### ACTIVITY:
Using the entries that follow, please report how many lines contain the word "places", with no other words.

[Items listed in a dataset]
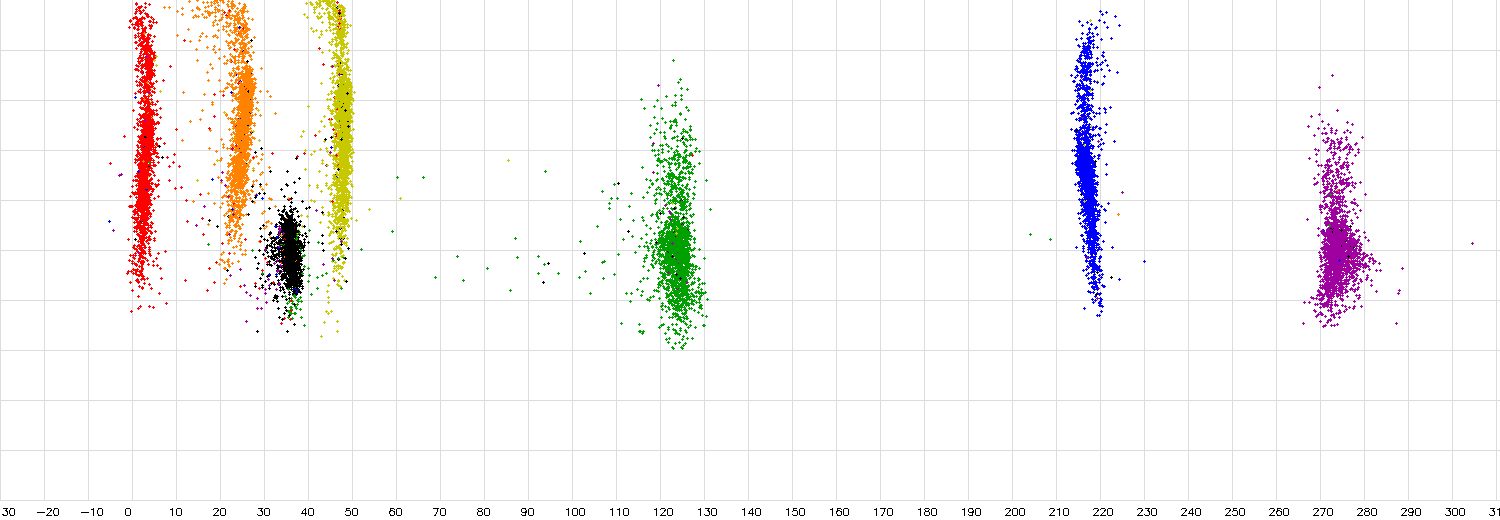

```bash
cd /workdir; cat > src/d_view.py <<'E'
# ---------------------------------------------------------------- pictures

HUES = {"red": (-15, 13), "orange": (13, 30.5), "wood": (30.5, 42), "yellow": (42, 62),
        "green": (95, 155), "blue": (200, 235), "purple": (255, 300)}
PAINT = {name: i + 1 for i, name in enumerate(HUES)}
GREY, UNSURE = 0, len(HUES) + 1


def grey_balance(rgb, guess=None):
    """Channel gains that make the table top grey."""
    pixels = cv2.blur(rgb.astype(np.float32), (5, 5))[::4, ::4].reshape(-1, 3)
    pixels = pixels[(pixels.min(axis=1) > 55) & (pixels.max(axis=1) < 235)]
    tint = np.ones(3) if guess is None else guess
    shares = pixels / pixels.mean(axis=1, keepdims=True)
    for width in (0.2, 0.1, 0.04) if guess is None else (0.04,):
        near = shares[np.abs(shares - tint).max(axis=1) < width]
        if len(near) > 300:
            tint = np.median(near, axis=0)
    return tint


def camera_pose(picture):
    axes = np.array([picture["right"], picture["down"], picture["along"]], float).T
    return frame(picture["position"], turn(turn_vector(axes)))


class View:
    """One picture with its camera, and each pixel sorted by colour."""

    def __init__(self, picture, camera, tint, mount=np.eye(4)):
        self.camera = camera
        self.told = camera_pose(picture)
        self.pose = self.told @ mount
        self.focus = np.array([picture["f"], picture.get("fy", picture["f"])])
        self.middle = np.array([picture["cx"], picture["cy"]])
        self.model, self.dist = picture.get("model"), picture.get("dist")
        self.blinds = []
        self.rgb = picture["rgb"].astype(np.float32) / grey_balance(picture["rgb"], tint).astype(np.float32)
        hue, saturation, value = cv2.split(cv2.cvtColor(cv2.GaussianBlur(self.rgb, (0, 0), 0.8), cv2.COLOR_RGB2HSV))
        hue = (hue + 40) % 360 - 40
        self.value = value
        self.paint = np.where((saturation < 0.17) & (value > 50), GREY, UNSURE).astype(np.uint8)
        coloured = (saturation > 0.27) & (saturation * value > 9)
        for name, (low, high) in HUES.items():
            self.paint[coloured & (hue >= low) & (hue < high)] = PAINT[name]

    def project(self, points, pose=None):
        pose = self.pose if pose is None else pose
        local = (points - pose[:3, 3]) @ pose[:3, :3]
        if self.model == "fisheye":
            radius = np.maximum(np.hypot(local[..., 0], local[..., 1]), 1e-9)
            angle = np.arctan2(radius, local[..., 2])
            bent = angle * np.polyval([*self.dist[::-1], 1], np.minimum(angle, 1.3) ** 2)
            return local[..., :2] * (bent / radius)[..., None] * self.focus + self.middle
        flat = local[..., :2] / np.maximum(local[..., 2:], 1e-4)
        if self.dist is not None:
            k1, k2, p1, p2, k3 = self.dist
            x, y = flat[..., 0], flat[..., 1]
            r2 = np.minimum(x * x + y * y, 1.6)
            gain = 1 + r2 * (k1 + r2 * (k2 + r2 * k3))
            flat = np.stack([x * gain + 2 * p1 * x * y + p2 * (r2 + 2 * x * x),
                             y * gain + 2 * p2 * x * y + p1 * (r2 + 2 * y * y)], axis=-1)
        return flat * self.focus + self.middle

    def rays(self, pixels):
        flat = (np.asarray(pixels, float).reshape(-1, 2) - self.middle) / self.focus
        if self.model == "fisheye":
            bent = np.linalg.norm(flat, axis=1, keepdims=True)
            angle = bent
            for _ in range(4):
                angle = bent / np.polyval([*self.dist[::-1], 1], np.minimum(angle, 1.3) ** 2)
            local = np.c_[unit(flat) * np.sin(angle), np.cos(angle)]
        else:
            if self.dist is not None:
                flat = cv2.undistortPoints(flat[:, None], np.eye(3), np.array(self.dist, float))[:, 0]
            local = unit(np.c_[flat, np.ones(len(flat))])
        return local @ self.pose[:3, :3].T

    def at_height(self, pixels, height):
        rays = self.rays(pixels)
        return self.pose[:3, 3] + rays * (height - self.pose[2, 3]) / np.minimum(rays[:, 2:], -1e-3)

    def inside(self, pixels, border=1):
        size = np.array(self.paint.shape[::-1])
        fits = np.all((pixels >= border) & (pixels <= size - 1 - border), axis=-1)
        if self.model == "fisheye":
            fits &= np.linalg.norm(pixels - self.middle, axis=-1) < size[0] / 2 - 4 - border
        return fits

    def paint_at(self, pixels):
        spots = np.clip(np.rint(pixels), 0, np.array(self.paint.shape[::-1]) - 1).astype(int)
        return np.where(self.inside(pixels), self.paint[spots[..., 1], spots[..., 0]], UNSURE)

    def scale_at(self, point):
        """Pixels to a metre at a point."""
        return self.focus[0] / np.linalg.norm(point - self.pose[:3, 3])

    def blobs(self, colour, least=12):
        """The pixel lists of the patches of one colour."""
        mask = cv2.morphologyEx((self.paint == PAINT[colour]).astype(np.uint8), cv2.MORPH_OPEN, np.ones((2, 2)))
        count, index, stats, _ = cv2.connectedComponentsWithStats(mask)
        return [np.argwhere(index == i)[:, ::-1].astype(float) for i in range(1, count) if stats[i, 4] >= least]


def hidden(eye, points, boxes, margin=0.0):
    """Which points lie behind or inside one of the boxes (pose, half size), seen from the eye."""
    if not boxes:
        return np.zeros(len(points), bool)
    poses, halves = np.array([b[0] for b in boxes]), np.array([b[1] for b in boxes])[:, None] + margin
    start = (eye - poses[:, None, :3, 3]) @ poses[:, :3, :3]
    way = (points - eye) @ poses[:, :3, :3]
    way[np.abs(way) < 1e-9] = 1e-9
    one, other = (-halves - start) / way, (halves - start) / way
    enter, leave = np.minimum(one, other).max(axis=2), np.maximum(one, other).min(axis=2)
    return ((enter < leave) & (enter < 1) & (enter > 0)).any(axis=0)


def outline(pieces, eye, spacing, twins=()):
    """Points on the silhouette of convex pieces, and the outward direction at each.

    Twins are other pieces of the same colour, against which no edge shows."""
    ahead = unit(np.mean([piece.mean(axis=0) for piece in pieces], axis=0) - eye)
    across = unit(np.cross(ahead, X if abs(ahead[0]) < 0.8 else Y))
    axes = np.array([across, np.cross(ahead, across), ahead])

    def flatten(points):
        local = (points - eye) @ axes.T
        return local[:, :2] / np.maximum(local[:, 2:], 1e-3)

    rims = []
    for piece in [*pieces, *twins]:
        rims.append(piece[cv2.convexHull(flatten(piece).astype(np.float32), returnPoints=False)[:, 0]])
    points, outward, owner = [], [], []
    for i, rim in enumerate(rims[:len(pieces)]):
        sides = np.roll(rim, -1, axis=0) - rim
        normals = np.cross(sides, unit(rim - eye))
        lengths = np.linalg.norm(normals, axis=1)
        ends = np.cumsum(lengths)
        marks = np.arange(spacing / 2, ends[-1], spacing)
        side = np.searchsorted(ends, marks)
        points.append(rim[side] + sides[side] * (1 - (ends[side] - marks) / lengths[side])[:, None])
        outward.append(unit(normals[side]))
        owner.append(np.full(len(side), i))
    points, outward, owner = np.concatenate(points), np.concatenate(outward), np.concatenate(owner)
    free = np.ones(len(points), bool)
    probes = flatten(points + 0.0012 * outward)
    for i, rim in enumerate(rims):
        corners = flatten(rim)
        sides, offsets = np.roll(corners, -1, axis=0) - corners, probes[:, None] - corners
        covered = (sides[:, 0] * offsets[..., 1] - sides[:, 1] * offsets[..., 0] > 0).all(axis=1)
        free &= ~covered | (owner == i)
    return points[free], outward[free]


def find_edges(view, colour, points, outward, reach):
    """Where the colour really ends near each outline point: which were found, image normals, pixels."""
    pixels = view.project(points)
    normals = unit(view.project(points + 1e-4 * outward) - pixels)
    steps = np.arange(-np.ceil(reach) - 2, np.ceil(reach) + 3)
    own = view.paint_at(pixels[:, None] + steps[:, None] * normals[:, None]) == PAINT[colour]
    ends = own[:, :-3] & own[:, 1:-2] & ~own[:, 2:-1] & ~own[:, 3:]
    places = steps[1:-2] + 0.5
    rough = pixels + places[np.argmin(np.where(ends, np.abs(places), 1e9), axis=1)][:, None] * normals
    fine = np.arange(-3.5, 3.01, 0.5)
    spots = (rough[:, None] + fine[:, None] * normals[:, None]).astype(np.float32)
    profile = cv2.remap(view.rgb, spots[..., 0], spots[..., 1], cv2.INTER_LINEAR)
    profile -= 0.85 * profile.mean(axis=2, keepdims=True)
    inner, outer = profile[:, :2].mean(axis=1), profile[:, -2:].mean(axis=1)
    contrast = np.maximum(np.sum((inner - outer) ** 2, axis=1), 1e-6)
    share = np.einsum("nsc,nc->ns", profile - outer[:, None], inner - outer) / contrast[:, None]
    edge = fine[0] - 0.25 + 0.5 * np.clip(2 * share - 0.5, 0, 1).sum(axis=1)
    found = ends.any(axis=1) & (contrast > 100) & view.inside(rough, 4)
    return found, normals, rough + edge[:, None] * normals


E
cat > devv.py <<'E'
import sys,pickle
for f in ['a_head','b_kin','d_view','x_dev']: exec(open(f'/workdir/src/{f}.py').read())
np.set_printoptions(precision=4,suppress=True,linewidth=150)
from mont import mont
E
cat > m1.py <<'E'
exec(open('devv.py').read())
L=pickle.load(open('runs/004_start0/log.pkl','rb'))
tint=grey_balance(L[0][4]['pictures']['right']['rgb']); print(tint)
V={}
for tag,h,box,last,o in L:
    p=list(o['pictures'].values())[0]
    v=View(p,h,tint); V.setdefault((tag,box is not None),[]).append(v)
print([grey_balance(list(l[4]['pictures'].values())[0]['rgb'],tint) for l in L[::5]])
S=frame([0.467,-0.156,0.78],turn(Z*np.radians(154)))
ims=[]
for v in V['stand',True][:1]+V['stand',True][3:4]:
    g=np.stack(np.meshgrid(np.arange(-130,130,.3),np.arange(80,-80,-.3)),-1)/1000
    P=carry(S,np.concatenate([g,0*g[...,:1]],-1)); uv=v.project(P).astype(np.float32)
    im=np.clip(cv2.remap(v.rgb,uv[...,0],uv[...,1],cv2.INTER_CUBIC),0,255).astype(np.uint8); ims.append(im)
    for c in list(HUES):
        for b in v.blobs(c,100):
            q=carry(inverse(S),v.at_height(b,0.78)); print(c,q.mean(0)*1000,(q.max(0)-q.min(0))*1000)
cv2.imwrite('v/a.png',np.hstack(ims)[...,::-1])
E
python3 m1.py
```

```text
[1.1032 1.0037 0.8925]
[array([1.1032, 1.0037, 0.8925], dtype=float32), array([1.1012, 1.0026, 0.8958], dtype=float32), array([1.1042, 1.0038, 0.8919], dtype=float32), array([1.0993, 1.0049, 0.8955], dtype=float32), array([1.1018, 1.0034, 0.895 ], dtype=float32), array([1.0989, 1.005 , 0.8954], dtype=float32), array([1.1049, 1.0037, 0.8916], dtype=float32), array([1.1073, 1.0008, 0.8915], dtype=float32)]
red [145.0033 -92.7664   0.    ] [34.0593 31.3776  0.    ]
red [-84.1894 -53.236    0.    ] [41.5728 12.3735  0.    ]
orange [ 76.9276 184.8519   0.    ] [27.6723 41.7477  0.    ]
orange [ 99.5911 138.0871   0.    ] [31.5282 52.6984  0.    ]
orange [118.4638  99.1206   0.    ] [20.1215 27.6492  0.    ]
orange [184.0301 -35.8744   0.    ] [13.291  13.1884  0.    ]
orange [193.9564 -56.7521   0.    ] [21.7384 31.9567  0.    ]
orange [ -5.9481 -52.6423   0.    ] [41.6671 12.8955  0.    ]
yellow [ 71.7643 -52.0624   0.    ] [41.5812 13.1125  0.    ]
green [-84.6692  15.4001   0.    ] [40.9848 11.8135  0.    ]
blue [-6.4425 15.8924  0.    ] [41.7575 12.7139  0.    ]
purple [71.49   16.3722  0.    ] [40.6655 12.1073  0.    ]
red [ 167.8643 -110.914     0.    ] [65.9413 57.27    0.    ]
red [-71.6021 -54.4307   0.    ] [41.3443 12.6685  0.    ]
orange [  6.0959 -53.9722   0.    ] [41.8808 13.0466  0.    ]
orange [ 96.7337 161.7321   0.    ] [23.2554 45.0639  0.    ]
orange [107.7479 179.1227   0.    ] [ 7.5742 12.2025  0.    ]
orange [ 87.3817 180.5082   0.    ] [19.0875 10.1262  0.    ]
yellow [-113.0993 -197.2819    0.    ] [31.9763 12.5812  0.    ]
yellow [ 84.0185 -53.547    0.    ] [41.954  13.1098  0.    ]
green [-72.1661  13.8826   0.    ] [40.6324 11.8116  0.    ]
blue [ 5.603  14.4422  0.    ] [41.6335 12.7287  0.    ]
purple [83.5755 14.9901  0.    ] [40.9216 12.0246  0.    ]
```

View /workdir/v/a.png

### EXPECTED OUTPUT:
2